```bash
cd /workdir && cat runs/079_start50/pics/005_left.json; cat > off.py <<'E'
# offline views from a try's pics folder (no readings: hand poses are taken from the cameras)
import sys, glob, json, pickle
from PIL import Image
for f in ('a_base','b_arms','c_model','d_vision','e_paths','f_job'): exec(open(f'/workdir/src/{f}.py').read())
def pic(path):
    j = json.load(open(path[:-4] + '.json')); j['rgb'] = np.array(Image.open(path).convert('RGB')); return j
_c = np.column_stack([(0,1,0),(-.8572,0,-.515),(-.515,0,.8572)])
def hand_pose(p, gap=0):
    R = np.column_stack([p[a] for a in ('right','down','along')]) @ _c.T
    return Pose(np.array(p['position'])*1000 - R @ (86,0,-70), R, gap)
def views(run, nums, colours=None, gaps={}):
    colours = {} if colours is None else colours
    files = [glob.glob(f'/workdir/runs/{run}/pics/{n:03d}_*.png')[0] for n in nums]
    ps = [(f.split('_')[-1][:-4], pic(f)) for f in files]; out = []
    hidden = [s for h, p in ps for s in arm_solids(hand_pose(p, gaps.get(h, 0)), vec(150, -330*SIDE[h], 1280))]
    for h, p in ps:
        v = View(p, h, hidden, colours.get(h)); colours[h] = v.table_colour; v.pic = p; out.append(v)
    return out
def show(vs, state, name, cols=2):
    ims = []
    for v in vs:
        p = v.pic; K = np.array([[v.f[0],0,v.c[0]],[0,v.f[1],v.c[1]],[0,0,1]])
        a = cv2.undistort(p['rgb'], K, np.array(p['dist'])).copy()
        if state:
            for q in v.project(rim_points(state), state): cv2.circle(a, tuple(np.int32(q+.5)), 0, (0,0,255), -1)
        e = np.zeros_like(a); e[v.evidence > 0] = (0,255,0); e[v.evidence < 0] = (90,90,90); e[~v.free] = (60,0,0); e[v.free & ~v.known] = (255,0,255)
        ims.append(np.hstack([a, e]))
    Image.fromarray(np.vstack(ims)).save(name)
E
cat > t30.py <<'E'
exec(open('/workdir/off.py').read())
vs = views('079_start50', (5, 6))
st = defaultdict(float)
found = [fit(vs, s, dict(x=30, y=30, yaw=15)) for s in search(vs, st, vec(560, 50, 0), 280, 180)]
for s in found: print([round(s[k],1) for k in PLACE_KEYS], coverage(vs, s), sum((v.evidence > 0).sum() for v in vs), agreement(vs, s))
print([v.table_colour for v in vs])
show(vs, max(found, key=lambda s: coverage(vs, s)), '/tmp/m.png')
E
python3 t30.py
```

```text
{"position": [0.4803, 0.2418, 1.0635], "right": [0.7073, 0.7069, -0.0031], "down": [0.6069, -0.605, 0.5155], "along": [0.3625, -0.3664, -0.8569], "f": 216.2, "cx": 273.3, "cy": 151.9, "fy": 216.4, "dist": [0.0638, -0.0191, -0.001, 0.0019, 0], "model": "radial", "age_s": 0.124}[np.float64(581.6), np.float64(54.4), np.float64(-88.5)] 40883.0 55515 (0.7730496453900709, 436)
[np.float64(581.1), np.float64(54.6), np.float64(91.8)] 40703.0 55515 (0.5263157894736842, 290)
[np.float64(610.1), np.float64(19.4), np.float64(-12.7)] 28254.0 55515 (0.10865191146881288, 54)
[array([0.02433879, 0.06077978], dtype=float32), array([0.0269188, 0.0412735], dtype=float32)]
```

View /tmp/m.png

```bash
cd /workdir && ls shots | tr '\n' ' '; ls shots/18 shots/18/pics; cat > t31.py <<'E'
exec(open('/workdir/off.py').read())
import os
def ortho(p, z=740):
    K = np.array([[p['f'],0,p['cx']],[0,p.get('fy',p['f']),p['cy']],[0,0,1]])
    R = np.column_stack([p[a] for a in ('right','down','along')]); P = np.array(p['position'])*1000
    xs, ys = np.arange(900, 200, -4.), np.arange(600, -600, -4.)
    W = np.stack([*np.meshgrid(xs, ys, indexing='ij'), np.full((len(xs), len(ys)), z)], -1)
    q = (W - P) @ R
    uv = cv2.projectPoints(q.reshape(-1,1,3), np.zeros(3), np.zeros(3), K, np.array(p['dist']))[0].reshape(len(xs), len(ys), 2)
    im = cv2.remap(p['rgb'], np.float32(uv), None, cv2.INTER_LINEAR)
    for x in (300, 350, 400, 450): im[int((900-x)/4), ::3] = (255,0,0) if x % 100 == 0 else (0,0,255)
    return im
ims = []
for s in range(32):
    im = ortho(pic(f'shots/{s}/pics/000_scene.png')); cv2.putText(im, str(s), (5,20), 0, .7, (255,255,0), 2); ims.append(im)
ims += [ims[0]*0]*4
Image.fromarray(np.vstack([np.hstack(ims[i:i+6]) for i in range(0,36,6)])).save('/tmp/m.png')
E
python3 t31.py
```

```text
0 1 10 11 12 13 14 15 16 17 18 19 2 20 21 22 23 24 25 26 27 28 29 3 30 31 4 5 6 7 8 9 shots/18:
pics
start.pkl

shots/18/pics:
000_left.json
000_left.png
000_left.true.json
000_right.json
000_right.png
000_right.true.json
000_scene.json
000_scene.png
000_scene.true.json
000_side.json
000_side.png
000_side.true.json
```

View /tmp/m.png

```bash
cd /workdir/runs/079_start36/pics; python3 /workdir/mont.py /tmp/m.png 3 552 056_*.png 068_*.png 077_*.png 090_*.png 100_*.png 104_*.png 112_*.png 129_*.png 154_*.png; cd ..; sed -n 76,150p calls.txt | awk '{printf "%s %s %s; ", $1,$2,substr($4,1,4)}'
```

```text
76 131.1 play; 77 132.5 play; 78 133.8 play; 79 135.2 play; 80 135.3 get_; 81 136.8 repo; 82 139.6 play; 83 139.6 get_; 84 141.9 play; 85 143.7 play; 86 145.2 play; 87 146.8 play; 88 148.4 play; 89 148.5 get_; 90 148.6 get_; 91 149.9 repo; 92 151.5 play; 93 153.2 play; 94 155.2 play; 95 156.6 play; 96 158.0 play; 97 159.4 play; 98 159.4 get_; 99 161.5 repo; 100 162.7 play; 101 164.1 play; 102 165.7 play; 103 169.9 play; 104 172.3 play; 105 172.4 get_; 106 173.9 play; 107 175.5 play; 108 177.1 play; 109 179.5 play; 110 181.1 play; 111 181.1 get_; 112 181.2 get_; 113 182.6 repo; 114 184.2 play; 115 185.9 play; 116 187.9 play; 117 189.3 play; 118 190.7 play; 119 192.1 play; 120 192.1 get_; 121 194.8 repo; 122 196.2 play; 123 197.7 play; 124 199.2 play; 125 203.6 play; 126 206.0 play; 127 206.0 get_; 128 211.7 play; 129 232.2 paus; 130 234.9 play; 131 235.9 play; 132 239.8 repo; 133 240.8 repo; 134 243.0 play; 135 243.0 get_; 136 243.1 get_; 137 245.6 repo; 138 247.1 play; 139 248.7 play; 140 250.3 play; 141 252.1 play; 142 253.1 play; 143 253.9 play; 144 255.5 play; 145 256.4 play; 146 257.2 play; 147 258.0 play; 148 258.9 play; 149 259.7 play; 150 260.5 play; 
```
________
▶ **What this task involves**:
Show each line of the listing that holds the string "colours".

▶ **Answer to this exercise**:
def views(run, nums, colours=None, gaps={}):
    colours = {} if colours is None else colours
        v = View(p, h, hidden, colours.get(h)); colours[h] = v.table_colour; v.pic = p; out.append(v)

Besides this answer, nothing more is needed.